A noter également la très belle scène où l'on assiste à la fabrication des estampes. Elles sont gravées sur bois et le réalisateur précise encore : "les techniques ancestrales de production des estampes ont été fidèlement transmises jusqu'à nos jours, et des tirages réalisés de la même manière qu'à l'époque d'Edo ont pu être utilisées dans le film."
Hosukai jeune est interprété par un acteur qui a bien grandi depuis qu'il avait été l'aîné admirable d'une fratrie en souffrance dans Nobody knows le drame bouleversant de Kore Eda et la sensation de Cannes 2004 où il avait remporté le Prix d'interprétation masculine à 14 ans.
Ce film esthétiquement somptueux n'est pas un biopic ordinaire.
Commentaires
J'ai moi aussi beaucoup aimé, la forme et le fond.
Le film est un véritable hommage à la peinture et au dessin (au pinceau).

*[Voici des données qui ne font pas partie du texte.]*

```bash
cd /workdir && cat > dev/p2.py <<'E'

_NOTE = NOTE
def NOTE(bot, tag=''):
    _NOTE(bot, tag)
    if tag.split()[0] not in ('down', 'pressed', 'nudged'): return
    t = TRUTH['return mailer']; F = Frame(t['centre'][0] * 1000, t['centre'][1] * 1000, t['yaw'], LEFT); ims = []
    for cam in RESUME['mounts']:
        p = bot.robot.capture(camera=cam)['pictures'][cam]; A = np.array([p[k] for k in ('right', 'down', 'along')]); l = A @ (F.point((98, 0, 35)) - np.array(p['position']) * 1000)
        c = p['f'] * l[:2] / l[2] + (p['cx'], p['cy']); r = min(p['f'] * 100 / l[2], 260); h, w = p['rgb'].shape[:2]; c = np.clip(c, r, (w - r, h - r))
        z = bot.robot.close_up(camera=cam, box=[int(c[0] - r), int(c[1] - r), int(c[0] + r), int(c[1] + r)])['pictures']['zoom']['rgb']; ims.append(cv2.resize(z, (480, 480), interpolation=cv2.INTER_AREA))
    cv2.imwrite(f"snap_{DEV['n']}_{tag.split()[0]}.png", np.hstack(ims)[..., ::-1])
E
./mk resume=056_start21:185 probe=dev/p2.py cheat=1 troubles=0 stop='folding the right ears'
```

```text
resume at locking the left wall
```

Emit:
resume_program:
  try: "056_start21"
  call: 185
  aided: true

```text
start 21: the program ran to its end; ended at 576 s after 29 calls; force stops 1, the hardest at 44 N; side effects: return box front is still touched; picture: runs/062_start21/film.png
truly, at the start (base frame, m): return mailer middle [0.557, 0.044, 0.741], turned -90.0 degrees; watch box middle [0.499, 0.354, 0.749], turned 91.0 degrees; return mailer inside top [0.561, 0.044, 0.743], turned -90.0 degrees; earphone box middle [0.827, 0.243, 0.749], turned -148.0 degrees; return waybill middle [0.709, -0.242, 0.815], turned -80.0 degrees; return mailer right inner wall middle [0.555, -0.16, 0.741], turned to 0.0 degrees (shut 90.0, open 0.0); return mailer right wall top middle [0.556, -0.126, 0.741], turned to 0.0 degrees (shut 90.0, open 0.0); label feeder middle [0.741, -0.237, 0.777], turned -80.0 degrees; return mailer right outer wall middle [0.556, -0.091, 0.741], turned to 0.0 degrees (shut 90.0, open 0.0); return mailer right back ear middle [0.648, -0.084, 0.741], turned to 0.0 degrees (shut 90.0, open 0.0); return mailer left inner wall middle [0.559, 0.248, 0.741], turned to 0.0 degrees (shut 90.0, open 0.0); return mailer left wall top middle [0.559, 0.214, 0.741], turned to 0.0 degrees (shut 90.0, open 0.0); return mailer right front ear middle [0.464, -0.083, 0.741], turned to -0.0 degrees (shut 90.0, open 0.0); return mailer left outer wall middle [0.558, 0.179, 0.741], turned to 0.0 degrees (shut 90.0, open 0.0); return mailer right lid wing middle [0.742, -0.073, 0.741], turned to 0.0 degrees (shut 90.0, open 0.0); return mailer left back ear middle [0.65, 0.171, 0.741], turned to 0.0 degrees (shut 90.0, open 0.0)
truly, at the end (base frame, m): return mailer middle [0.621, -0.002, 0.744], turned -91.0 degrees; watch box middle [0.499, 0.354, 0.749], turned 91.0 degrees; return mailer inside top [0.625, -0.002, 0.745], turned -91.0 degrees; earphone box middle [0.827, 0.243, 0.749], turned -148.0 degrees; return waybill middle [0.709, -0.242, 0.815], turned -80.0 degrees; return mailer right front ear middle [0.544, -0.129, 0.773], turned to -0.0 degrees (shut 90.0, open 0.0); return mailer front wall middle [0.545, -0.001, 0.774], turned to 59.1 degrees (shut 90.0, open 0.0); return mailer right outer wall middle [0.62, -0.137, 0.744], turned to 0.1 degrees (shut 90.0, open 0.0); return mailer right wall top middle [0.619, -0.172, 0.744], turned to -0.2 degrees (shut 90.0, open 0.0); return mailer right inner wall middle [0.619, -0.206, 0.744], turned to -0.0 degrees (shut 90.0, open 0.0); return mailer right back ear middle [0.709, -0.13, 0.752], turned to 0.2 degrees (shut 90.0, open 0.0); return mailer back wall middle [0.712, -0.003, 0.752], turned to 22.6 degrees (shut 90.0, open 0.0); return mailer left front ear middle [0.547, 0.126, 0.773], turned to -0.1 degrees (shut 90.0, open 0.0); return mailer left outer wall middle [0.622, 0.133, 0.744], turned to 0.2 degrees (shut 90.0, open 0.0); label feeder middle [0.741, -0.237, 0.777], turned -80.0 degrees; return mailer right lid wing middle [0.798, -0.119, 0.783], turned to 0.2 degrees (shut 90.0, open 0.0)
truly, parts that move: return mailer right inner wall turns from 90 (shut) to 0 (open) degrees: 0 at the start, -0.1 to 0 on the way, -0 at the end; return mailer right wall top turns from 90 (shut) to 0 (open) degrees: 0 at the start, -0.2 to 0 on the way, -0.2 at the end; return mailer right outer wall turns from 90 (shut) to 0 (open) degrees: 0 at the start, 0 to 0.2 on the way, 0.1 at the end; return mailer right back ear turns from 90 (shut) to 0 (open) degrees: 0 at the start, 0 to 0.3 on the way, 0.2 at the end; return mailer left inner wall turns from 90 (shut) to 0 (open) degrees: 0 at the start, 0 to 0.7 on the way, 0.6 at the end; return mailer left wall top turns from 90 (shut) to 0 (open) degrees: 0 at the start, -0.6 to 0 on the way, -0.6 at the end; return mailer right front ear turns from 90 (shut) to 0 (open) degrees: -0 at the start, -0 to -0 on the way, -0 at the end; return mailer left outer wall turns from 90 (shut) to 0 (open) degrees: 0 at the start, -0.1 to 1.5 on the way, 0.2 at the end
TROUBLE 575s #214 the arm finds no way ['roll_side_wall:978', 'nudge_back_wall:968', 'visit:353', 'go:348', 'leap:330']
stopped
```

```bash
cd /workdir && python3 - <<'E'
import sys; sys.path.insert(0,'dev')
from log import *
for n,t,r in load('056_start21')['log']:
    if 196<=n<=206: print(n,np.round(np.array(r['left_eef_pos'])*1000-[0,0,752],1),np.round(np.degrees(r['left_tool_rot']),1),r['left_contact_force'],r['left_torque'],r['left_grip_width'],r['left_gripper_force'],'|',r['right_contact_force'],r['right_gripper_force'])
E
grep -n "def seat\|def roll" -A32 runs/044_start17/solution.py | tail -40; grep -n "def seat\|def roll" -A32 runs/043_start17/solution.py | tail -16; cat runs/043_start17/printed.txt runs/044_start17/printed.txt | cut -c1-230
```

Il contient aussi me semble-t-il un message adressé au monde contemporain. Les artistes et écrivains encourent les foudres des puissants. Hier comme aujourd'hui, certains politiques et religieux n'aiment pas être caricaturés et veulent contrôler la création...
L'art c'est comme les femmes, ça fait peur. Je ne sais pas pourquoi je dis ça, c'est hors sujet.
Tant pis.
Ce film est beau et j'ai adoré ces pinceaux/crayons incroyables. ça donne envie de s'y mettre.
J'ai vu plusieurs fois des expos d'Hokusaï, sans connaître la vie du peintre ; ne serait-ce que du point de vue esthétique, j'ai très envie de voir le film.
Ah j'aimerais voir une telle expo.
Le film est TRÈS intéressant.
Très intéressant et beau esthétiquement, j'ai juste trouvé que ça manquait un peu de "chair" et de passion, trop "sage" mais surtout il manque des pans importants de sa vie alors que le film s'attarde sur des "détails". Mais ça reste un film magnifique à conseiller
N'oublions pas que le film est amputé d'une demi heure. Ceci explique peut-être cela.
Encore un film que j'ai sur ma liste mais que je ne suis pas sure d'avoir le temps de voir avant sa disparition des écrans :( on a pas mal de propositions très intéressantes en ce moment !
Oui c'est très original et tellement beau.